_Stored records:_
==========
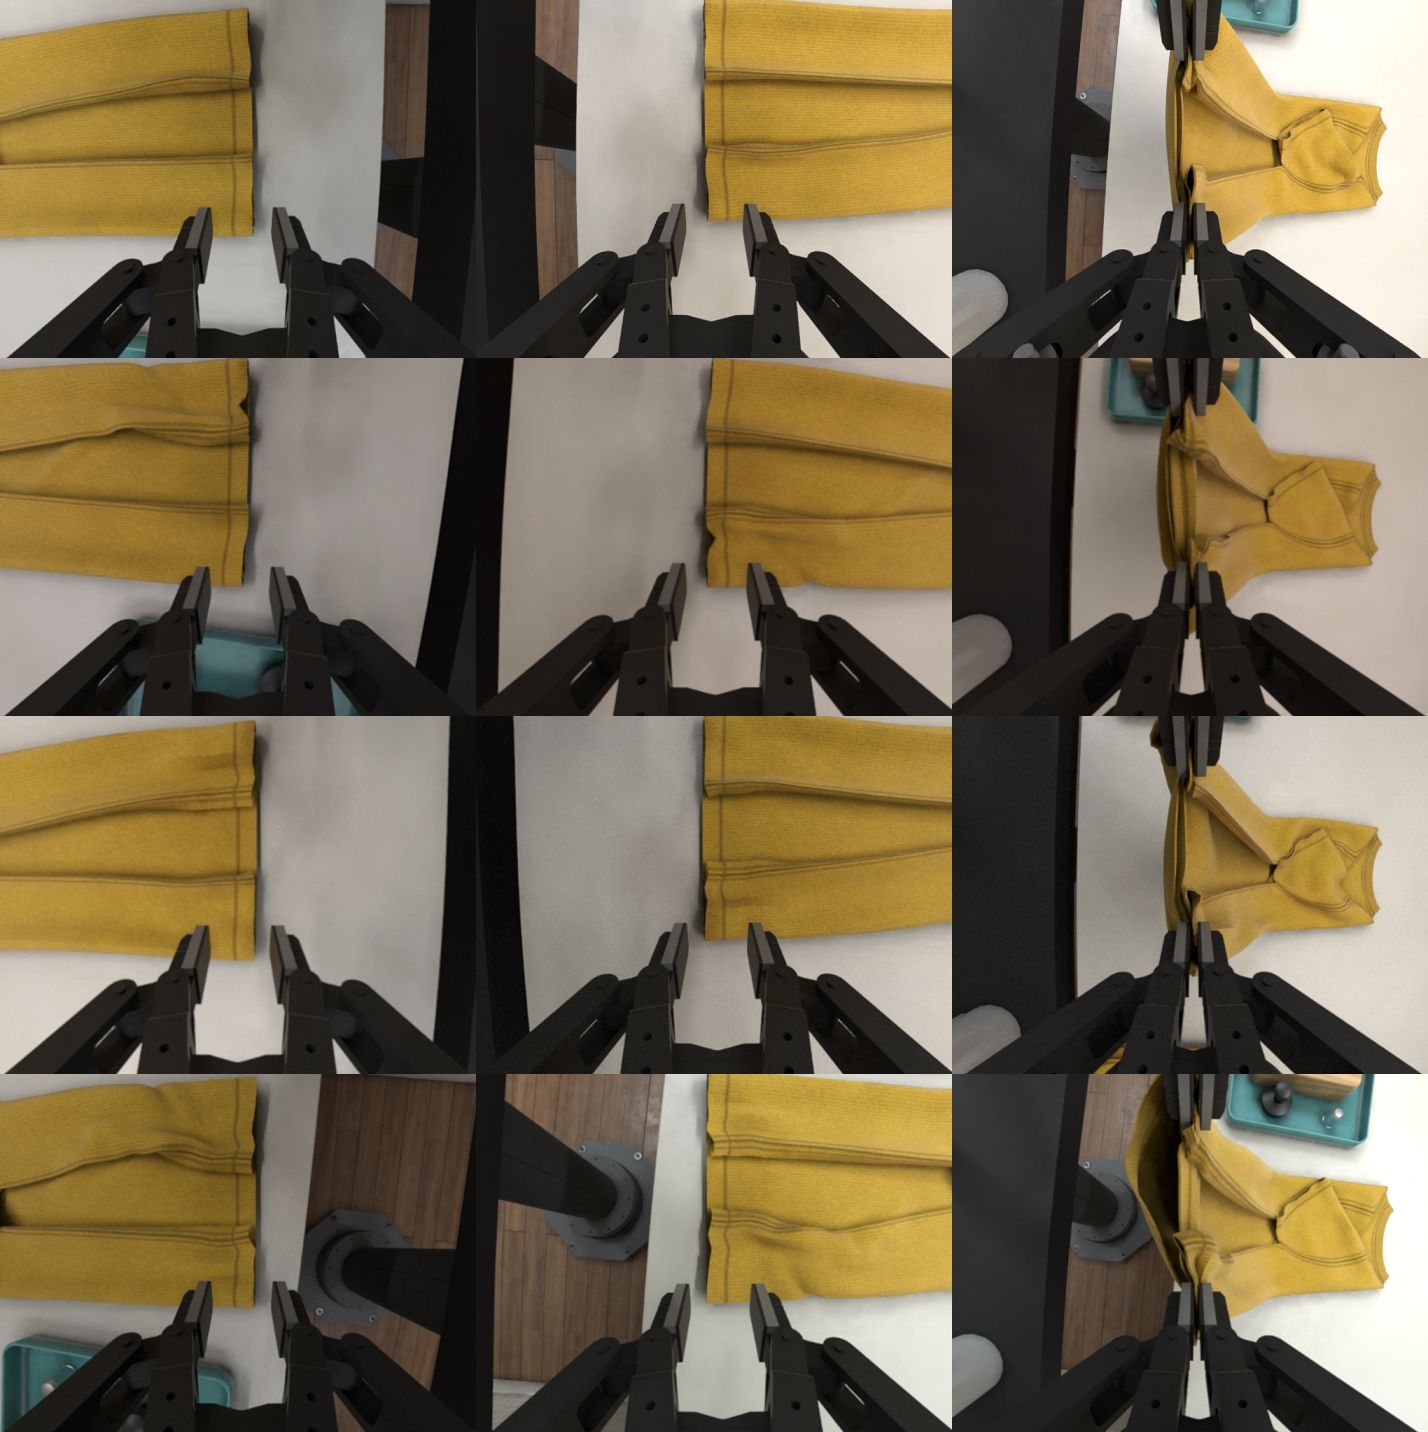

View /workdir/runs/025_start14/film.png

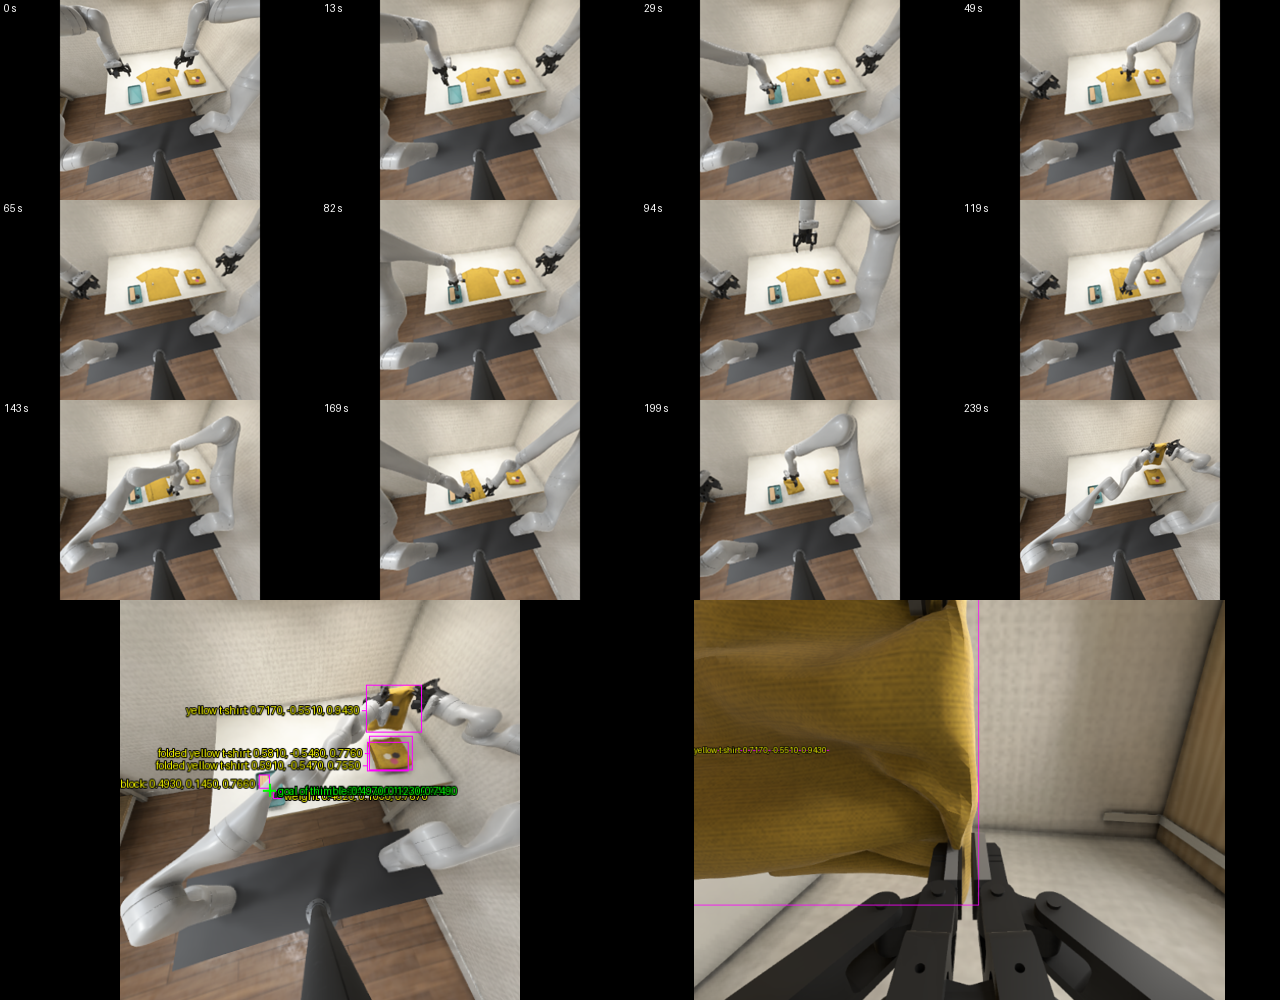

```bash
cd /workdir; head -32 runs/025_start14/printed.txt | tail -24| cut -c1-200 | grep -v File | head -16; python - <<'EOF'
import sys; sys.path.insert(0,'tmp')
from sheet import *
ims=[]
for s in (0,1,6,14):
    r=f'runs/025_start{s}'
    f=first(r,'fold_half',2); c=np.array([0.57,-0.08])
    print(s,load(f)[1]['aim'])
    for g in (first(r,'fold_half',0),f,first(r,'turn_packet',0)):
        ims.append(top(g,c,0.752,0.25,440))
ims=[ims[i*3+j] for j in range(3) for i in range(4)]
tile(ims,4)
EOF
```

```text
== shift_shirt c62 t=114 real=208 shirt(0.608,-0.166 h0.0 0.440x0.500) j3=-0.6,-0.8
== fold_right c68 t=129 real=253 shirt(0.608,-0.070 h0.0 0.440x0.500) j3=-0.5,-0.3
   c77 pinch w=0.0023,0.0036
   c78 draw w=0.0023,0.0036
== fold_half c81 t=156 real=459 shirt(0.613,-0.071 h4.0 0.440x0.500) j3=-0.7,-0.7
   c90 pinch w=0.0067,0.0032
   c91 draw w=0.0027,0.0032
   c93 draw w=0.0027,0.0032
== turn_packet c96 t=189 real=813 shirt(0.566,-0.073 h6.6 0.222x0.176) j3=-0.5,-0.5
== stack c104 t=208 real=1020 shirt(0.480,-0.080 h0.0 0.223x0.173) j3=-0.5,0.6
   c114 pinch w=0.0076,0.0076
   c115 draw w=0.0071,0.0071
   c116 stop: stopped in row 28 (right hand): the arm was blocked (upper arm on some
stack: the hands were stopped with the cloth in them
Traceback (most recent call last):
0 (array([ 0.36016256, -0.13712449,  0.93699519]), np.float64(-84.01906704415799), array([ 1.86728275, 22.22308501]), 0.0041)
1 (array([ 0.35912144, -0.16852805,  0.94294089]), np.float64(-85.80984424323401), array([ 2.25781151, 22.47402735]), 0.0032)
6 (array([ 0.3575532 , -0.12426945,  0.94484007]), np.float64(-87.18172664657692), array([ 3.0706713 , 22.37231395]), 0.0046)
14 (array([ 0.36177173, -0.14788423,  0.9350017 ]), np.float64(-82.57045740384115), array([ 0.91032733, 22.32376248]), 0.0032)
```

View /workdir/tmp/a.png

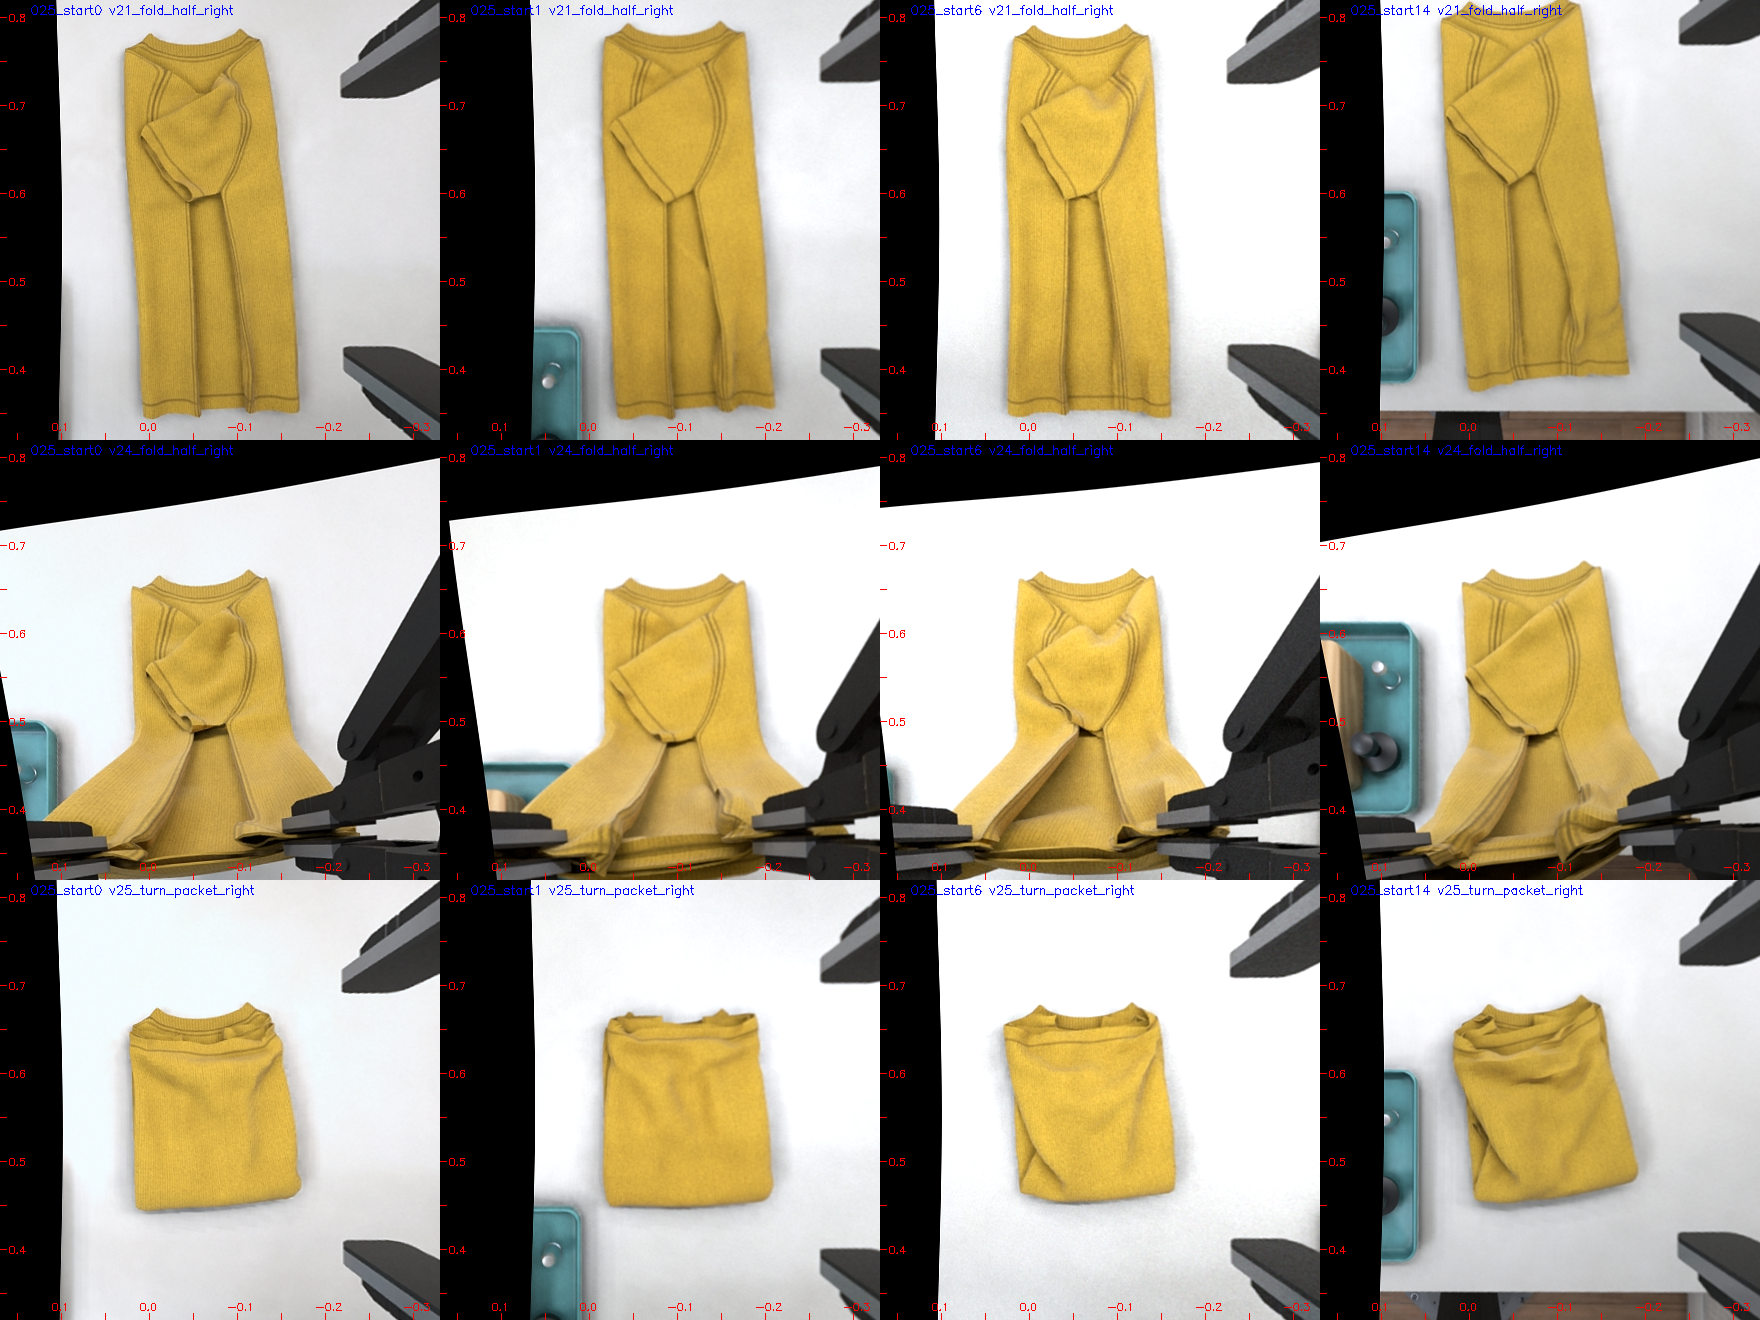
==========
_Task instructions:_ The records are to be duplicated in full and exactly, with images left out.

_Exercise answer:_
View /workdir/runs/025_start14/film.png


```bash
cd /workdir; head -32 runs/025_start14/printed.txt | tail -24| cut -c1-200 | grep -v File | head -16; python - <<'EOF'
import sys; sys.path.insert(0,'tmp')
from sheet import *
ims=[]
for s in (0,1,6,14):
    r=f'runs/025_start{s}'
    f=first(r,'fold_half',2); c=np.array([0.57,-0.08])
    print(s,load(f)[1]['aim'])
    for g in (first(r,'fold_half',0),f,first(r,'turn_packet',0)):
        ims.append(top(g,c,0.752,0.25,440))
ims=[ims[i*3+j] for j in range(3) for i in range(4)]
tile(ims,4)
EOF
```

```text
== shift_shirt c62 t=114 real=208 shirt(0.608,-0.166 h0.0 0.440x0.500) j3=-0.6,-0.8
== fold_right c68 t=129 real=253 shirt(0.608,-0.070 h0.0 0.440x0.500) j3=-0.5,-0.3
   c77 pinch w=0.0023,0.0036
   c78 draw w=0.0023,0.0036
== fold_half c81 t=156 real=459 shirt(0.613,-0.071 h4.0 0.440x0.500) j3=-0.7,-0.7
   c90 pinch w=0.0067,0.0032
   c91 draw w=0.0027,0.0032
   c93 draw w=0.0027,0.0032
== turn_packet c96 t=189 real=813 shirt(0.566,-0.073 h6.6 0.222x0.176) j3=-0.5,-0.5
== stack c104 t=208 real=1020 shirt(0.480,-0.080 h0.0 0.223x0.173) j3=-0.5,0.6
   c114 pinch w=0.0076,0.0076
   c115 draw w=0.0071,0.0071
   c116 stop: stopped in row 28 (right hand): the arm was blocked (upper arm on some
stack: the hands were stopped with the cloth in them
Traceback (most recent call last):
0 (array([ 0.36016256, -0.13712449,  0.93699519]), np.float64(-84.01906704415799), array([ 1.86728275, 22.22308501]), 0.0041)
1 (array([ 0.35912144, -0.16852805,  0.94294089]), np.float64(-85.80984424323401), array([ 2.25781151, 22.47402735]), 0.0032)
6 (array([ 0.3575532 , -0.12426945,  0.94484007]), np.float64(-87.18172664657692), array([ 3.0706713 , 22.37231395]), 0.0046)
14 (array([ 0.36177173, -0.14788423,  0.9350017 ]), np.float64(-82.57045740384115), array([ 0.91032733, 22.32376248]), 0.0032)
```

View /workdir/tmp/a.png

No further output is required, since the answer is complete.